A Tale Of Two Tight Ends

For all of the Cowboys’ deficiencies at wide receiver – no more TO, nagging injuries to Roy Williams, the continuing enigma that is Miles Austin – the team has an embarrassment of riches at the tight end position. Regardless of how Williams turns out, Tony Romo will still count on Jason Witten to be his number one receiver. And second-year tight end Martellus Bennett led the Cowboys with 12 catches for 155 yards this preseason. This comes off a rookie year where 20 percent of Bennett’s catches went for touchdowns. Like Witten, Bennett has the speed and agility to catch balls off of hot reads AND be a downfield threat, like a wideout. On most any other NFL team, Bennett would be the starting tight end and a Pro Bowl threat.

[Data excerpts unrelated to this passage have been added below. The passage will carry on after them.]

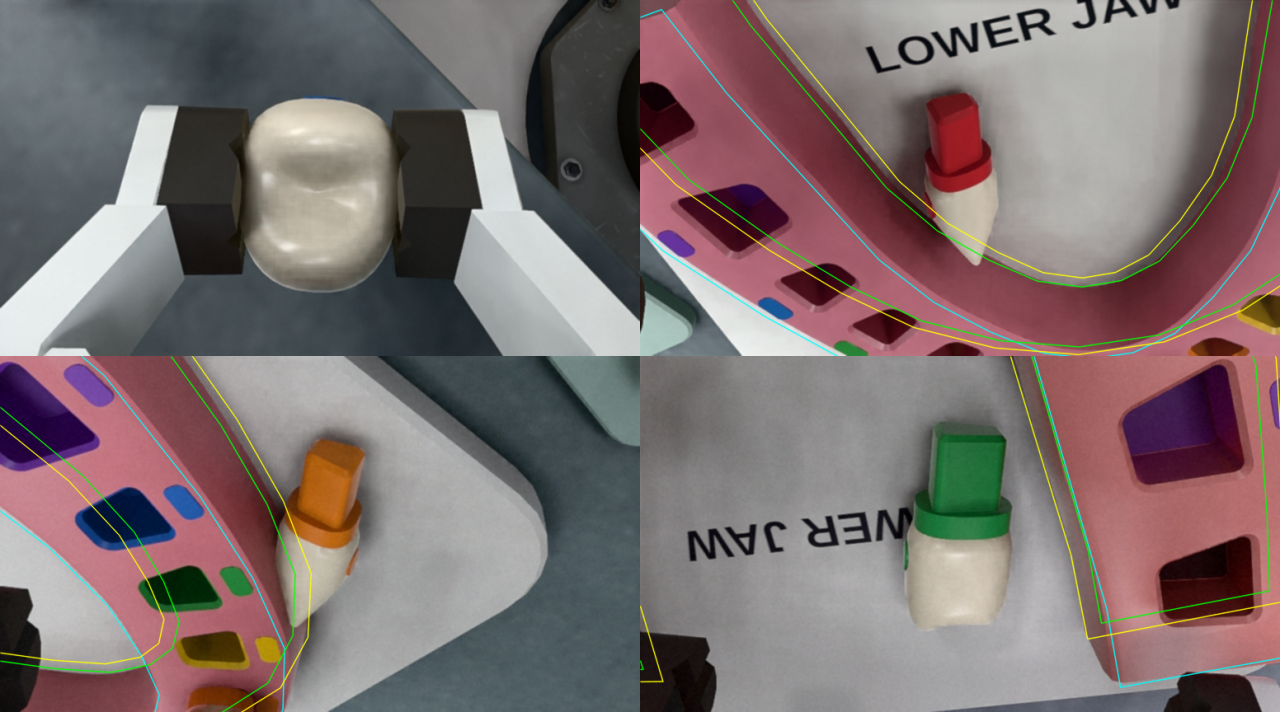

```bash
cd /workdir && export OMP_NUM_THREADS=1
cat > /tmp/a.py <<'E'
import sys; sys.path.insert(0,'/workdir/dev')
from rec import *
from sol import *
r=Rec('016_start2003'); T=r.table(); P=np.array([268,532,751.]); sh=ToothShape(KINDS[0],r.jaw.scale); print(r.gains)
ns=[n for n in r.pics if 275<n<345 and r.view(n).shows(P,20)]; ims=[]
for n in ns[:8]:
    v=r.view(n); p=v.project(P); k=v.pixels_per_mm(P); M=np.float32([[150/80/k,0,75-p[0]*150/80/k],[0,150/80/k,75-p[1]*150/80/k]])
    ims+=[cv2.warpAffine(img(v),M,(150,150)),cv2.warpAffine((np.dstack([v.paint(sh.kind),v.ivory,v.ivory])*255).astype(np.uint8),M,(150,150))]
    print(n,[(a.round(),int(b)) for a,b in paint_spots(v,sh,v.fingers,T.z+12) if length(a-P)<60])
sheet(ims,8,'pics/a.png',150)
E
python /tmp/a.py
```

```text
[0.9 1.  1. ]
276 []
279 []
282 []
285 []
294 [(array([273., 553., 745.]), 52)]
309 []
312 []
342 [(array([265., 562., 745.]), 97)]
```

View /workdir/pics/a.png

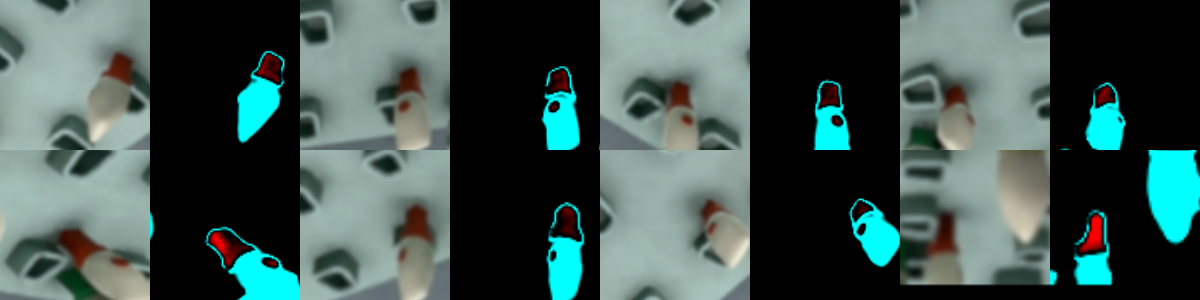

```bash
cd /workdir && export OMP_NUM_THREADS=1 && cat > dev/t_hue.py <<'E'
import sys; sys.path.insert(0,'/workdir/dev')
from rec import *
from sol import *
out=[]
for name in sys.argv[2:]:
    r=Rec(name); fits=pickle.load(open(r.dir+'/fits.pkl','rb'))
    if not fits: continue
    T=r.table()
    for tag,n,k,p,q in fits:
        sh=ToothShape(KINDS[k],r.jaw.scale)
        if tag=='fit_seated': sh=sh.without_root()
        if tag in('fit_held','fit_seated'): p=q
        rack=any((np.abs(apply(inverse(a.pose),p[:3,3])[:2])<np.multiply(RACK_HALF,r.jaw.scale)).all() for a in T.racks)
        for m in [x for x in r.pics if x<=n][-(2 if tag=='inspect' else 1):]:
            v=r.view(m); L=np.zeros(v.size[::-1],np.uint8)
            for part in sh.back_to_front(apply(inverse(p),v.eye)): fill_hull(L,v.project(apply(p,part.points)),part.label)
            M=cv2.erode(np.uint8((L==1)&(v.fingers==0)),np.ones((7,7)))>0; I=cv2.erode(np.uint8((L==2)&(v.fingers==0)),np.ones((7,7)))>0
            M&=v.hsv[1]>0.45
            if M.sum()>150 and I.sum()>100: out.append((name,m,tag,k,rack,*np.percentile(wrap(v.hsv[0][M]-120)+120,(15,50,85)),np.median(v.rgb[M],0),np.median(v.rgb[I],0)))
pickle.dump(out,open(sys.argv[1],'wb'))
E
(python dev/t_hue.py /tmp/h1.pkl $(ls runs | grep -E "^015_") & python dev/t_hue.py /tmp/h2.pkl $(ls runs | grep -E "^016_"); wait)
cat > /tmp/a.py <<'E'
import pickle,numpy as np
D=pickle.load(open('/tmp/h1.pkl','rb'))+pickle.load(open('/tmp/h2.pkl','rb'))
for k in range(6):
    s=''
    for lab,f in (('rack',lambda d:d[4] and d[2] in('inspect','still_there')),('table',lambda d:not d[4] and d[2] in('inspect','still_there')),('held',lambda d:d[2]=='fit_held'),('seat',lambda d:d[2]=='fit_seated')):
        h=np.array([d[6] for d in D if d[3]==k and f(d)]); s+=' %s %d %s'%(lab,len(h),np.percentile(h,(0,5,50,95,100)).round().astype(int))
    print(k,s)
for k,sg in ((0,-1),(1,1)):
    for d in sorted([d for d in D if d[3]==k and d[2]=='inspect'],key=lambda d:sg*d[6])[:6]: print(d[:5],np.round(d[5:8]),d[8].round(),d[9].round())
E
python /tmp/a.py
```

So, what do you do when your wideout corps is shaky and you have two gifted tight ends? You play both of them, of course. The Cowboys are expected to deploy the two tight end set more often this year, part of a potential trend spreading across NFL offenses. Texans coach Gary Kubiak explained more the Dallas Morning News:

 

"Protection is No. 1 in this league," Kubiak said. "If you can't protect your quarterback, it doesn't matter how good you are offensively. If he gets beaten up, you're not going to be successful. A two-tight end [package] widens those great defensive ends. It allows you to chip [block] on your way out and slow those guys down.

"It also balances the field so you can go either way when you run the ball. There are a lot of advantages to it. But it all starts with keeping your quarterback upright."

There are more advantages to the two tight end set. The Colts have used the formation for ages to run the stretch play with a single running back in backfield. A tight end on both sides of the formation means more potential cutback lanes, with linebackers unable to stack the strong side. Playing Bennett with Witten also mean the defense can’t focus all of its energy on making sure Witten doesn’t get off the line. If a defense dedicates more than one guy to blasting Witten, it’ll free up Bennett to get big gains, and then tweet about it.

Both Witten and Bennett have the ability to move motion out from the line and into the slot, creating mismatches with smaller DB’s or slower LB’s. That also gives Roy Williams and the other wideouts the benefit of potential single coverage. When the team gets into the red zone, either Williams, Bennett, or Witten WILL be open. And that’s not even considering Felix Jones or Marion Barber flaring out from the backfield.

So don’t worry too much about how those wideouts come along, Cowboys fans. With two excellent tight ends around to gobble up passes, it may not matter.